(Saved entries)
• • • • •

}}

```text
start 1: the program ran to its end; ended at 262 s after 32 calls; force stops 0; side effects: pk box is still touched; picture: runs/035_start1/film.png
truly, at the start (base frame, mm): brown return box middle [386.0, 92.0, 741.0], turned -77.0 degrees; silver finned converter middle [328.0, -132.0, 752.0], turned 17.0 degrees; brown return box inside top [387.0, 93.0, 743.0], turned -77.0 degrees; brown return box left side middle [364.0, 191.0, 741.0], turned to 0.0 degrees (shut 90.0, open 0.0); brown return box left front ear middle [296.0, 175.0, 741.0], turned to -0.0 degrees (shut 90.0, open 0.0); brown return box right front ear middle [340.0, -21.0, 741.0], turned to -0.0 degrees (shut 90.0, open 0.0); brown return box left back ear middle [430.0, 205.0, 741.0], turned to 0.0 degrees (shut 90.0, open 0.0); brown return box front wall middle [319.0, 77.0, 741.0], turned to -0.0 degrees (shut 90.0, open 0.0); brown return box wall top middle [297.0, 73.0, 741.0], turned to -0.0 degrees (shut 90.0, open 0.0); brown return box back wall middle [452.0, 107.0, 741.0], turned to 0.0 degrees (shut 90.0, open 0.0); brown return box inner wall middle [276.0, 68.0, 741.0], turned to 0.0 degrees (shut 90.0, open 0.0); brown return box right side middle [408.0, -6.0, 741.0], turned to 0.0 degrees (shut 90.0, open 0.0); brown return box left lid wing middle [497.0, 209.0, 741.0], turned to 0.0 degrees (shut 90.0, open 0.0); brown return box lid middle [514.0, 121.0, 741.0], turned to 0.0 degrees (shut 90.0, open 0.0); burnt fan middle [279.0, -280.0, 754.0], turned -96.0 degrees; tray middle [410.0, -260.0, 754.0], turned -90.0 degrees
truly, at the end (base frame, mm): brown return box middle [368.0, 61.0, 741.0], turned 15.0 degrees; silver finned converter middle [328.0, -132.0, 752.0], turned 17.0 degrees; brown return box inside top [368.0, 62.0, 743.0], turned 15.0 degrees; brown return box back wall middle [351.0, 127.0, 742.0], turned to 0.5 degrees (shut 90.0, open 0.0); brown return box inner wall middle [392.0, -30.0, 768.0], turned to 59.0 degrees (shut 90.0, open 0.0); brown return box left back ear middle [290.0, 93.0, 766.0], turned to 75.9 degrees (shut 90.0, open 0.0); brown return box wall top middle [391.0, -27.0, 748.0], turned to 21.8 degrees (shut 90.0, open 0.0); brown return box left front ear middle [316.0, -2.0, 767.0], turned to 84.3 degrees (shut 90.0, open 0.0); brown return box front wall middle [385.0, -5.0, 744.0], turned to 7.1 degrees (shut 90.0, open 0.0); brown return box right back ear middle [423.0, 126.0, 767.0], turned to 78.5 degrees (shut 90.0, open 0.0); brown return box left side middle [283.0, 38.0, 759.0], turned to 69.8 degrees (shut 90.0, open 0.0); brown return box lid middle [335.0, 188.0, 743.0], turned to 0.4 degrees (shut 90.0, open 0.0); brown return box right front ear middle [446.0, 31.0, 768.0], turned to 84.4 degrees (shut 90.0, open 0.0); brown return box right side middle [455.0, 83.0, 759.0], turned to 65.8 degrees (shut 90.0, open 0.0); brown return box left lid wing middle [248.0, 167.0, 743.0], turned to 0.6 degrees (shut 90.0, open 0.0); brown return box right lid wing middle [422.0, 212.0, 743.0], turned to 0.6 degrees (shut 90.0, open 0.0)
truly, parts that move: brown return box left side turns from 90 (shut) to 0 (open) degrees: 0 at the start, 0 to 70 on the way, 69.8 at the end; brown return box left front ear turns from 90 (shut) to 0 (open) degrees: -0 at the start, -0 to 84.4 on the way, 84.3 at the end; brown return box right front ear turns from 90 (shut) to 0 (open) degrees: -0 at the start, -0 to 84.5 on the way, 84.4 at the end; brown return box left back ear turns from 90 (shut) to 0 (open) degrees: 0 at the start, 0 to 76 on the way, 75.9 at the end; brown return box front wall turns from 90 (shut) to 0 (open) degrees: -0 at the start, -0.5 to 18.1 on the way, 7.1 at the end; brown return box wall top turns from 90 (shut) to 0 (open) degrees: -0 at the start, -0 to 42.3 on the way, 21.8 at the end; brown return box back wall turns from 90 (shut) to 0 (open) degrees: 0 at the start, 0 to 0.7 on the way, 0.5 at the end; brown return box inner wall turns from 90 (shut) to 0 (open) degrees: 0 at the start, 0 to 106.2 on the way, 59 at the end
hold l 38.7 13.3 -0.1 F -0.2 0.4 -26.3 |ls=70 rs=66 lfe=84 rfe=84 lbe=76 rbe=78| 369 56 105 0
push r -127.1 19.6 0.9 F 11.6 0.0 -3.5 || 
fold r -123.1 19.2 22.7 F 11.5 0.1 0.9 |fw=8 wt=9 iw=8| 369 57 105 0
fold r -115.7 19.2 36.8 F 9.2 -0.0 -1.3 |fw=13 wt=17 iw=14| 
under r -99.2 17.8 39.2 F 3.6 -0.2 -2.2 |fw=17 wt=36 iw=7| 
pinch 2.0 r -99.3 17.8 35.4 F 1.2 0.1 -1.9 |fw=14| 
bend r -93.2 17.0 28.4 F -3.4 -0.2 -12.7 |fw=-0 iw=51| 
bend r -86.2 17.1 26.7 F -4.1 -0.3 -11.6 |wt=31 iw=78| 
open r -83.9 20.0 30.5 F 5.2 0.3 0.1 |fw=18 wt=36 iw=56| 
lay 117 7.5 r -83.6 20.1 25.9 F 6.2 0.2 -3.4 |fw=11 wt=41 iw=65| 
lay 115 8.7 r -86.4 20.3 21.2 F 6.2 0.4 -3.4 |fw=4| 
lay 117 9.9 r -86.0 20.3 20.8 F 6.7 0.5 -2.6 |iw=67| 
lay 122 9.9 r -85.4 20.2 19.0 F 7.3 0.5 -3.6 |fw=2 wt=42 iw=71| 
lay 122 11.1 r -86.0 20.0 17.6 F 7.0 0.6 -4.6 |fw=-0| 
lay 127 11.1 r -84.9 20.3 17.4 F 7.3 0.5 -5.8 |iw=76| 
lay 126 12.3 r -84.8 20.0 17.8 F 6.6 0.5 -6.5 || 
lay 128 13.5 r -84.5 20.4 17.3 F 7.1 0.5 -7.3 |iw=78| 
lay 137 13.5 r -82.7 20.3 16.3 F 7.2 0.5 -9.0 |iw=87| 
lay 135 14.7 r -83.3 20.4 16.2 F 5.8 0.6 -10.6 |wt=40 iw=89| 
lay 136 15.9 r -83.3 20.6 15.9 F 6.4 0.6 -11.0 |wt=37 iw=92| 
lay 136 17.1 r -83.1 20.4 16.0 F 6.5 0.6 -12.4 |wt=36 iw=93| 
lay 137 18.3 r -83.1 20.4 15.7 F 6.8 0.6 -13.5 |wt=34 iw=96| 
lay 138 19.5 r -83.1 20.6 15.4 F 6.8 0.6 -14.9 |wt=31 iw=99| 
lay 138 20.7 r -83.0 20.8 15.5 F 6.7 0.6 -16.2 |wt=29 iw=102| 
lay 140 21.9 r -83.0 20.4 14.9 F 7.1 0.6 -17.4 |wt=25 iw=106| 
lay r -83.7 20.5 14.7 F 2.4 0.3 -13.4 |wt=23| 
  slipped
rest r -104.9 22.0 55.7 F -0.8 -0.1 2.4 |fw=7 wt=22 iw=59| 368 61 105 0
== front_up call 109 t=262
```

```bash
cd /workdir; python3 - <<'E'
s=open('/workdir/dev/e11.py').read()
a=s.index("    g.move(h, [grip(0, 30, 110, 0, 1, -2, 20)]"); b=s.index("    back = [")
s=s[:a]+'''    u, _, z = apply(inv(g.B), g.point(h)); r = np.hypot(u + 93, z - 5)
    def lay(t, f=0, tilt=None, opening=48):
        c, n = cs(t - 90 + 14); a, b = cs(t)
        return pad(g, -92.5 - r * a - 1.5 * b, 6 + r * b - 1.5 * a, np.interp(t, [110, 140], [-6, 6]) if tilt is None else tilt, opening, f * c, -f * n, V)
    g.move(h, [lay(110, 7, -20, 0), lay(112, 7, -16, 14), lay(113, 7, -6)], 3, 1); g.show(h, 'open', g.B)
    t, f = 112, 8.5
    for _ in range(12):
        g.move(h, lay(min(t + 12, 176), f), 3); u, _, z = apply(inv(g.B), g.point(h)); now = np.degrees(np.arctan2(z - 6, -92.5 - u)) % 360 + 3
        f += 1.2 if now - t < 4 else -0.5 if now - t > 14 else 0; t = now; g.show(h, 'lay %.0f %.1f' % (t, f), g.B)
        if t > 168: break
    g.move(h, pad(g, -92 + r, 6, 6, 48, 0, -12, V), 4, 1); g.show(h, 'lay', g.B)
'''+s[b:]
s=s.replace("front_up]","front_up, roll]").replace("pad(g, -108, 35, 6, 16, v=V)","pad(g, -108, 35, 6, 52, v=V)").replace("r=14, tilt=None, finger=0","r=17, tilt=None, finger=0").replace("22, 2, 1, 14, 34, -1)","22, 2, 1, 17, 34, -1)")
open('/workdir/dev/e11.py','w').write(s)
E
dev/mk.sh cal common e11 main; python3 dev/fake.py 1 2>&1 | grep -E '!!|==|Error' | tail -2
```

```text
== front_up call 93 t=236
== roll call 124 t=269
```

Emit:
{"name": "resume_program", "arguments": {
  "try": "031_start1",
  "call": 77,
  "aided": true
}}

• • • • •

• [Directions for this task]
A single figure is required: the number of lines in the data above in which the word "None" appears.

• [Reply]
3